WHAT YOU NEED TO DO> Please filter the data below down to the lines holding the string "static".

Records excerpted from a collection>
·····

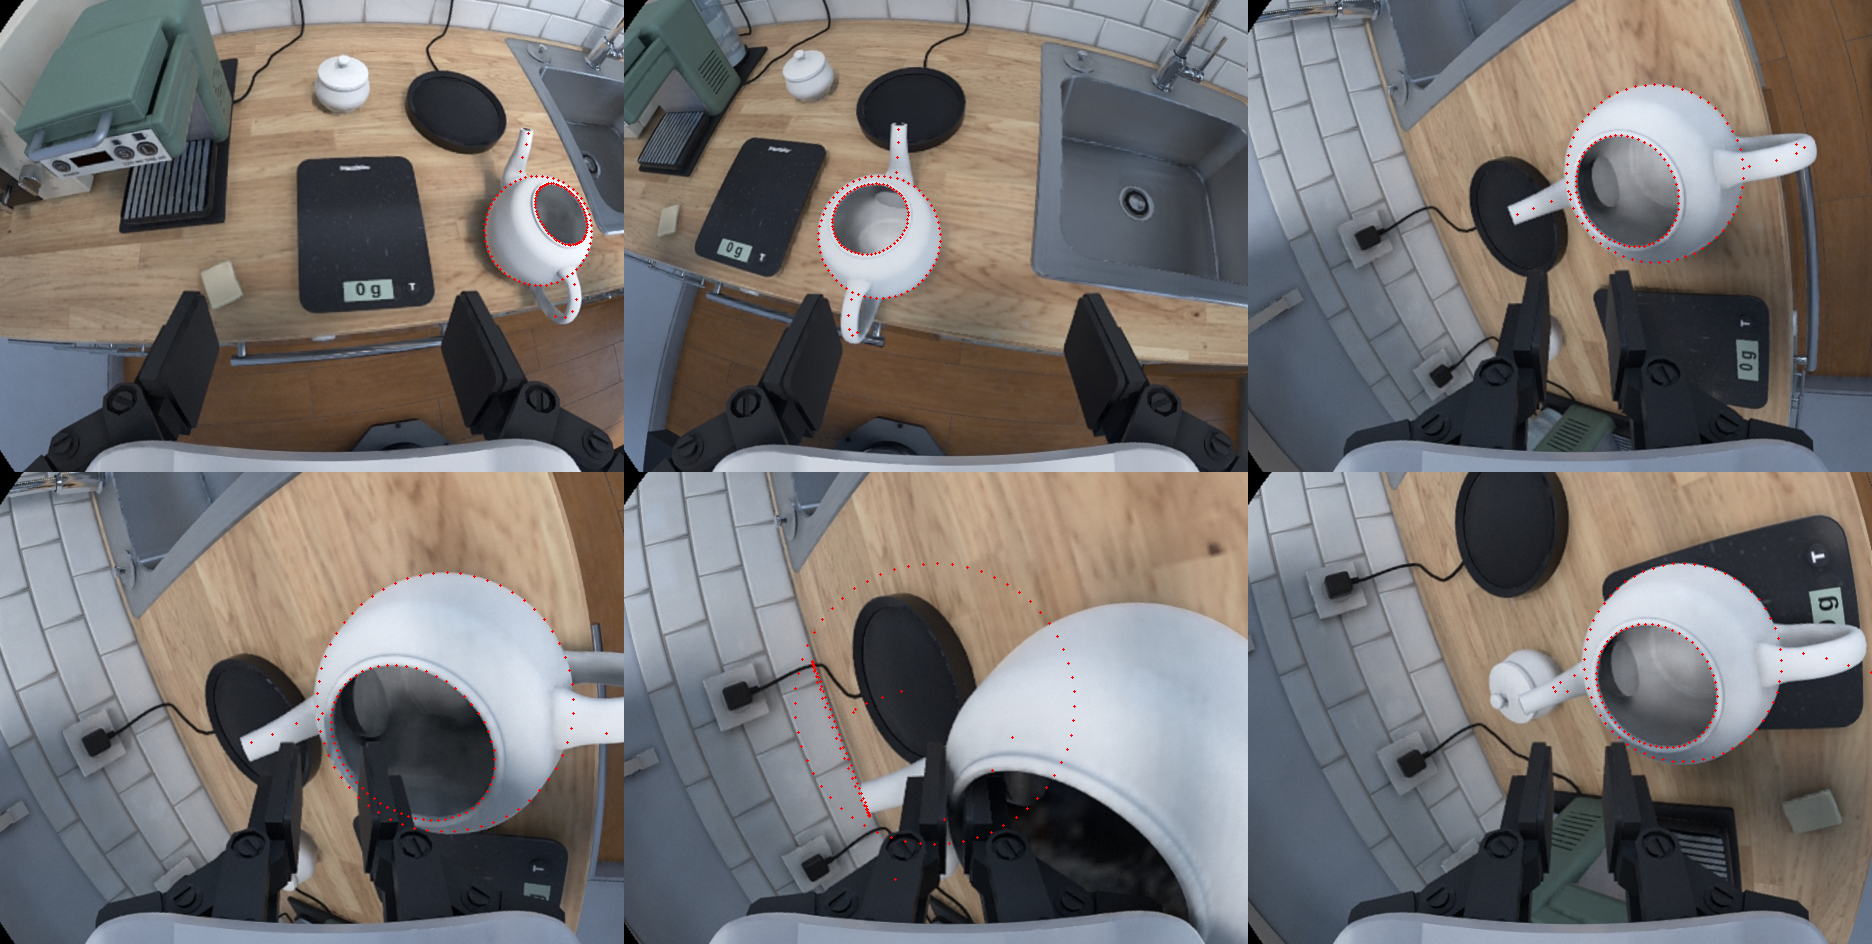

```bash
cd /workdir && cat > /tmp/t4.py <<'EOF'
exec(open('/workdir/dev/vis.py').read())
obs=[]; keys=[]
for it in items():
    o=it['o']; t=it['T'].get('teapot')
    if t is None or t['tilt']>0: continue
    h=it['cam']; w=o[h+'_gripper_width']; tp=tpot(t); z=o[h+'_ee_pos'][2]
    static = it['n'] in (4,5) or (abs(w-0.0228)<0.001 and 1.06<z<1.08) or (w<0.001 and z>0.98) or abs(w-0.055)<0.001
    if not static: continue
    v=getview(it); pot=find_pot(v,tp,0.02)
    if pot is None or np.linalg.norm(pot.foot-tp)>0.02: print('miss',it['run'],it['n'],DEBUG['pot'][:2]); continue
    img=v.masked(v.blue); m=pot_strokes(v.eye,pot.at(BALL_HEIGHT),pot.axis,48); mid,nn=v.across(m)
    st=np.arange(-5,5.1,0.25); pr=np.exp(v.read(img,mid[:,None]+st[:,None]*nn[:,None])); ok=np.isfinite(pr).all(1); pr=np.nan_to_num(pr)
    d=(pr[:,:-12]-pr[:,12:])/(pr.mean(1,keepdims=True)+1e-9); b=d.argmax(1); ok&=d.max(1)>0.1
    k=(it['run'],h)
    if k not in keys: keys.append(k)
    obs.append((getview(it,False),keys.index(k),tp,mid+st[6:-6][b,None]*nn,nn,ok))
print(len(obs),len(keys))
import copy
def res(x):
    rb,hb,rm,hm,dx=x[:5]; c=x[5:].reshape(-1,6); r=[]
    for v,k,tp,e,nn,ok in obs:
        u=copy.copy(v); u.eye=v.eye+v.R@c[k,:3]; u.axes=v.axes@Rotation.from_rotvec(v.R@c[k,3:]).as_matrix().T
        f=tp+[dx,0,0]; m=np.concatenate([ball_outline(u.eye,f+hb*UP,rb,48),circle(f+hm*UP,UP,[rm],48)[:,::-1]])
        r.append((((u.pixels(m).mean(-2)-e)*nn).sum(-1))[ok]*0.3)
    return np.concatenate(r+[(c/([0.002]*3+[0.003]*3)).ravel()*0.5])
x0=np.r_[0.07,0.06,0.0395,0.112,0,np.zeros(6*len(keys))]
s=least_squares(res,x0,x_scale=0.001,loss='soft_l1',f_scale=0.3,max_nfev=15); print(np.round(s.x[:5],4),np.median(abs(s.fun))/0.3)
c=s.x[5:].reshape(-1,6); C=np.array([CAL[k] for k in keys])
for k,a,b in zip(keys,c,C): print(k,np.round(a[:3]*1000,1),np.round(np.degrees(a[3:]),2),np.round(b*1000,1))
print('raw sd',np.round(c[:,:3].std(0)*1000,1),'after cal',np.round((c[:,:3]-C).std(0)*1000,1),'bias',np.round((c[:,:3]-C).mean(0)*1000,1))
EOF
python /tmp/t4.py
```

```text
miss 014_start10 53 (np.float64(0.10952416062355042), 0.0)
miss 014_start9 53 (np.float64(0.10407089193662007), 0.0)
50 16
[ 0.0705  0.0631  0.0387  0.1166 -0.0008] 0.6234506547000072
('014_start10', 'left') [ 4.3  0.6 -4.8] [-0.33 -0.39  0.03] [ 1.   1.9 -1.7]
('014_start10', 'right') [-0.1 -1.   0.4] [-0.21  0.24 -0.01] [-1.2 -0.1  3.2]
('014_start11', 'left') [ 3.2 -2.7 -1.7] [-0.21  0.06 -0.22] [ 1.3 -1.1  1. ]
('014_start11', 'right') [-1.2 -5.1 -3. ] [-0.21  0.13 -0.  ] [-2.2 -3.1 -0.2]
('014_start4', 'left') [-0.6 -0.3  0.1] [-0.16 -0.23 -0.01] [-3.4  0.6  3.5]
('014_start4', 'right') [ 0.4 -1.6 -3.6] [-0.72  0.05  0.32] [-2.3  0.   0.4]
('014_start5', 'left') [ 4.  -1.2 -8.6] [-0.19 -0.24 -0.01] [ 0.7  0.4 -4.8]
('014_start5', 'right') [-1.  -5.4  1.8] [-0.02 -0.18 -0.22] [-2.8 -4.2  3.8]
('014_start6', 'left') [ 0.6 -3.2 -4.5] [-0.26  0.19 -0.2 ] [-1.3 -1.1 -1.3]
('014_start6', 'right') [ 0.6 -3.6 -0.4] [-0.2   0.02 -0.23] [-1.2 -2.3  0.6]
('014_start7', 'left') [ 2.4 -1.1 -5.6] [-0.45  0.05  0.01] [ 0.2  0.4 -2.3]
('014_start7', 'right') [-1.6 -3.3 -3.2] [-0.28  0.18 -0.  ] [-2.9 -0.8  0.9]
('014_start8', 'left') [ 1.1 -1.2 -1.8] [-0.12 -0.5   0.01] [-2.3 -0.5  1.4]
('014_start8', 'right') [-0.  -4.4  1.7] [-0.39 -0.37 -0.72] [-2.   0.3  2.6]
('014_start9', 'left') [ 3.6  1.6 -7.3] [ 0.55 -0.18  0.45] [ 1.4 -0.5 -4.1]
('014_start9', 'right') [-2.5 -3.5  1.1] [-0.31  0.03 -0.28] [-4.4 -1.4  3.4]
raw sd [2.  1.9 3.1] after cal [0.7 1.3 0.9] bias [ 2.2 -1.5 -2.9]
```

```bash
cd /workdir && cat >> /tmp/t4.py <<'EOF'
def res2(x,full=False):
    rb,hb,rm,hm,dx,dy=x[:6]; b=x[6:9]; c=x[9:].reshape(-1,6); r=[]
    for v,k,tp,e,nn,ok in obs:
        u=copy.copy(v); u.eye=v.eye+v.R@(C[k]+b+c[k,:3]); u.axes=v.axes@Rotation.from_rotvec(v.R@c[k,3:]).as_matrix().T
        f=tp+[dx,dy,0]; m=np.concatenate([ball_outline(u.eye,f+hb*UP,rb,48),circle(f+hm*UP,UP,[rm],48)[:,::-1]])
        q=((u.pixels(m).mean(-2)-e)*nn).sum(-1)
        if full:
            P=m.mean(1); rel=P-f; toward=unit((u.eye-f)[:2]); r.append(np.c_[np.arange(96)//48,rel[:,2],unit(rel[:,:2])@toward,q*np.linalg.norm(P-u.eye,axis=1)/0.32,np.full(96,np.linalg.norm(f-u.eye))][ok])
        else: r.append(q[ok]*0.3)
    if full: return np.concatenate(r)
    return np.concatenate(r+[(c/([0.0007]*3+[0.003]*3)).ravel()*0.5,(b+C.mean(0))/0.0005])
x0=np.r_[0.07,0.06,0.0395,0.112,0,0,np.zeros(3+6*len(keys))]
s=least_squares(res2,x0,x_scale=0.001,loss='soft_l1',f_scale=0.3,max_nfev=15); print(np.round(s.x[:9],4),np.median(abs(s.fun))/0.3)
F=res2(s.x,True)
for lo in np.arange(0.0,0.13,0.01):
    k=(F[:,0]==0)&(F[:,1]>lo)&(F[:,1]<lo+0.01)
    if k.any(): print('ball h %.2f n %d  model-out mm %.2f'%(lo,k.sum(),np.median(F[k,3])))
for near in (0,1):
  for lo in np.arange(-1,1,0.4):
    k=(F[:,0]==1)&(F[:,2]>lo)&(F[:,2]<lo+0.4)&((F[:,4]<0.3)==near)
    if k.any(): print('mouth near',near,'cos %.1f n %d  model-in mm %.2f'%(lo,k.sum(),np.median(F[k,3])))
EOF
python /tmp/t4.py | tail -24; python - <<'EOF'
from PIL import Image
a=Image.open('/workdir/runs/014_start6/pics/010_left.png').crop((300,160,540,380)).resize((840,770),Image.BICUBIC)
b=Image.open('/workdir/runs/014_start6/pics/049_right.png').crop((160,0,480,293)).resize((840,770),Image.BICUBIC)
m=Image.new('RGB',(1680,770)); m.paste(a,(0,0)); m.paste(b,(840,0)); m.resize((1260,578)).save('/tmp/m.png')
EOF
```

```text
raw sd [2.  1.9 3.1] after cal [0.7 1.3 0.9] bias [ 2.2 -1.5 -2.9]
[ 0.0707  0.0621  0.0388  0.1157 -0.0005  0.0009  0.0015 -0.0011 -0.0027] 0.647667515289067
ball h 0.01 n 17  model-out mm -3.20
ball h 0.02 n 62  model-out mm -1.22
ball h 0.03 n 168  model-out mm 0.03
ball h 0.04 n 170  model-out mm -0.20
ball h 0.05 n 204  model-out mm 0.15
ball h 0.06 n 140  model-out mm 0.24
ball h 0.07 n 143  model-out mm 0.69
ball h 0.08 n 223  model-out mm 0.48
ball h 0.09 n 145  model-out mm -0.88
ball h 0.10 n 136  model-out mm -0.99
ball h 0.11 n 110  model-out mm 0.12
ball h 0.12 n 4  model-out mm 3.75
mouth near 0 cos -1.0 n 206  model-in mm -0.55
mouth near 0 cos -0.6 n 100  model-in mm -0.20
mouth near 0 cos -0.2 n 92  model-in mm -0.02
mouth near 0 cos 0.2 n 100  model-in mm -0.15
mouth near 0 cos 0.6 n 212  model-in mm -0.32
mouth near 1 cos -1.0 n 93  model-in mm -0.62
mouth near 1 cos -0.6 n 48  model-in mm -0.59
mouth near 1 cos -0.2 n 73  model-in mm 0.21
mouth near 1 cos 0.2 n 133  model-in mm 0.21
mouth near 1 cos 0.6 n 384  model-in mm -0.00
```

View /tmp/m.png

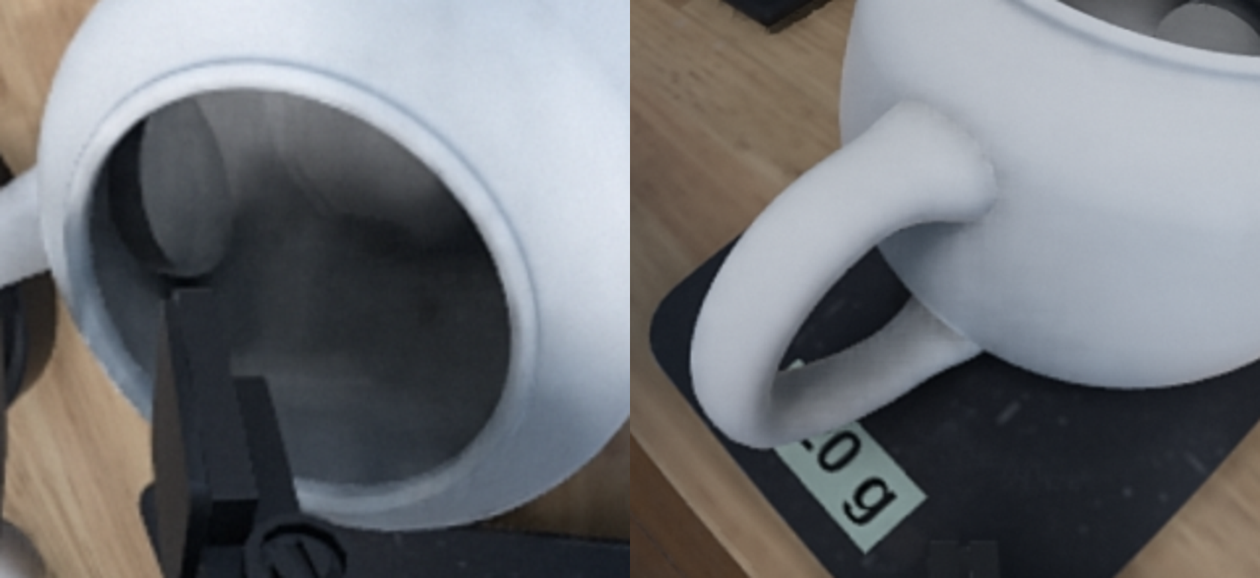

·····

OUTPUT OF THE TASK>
    static = it['n'] in (4,5) or (abs(w-0.0228)<0.001 and 1.06<z<1.08) or (w<0.001 and z>0.98) or abs(w-0.055)<0.001
    if not static: continue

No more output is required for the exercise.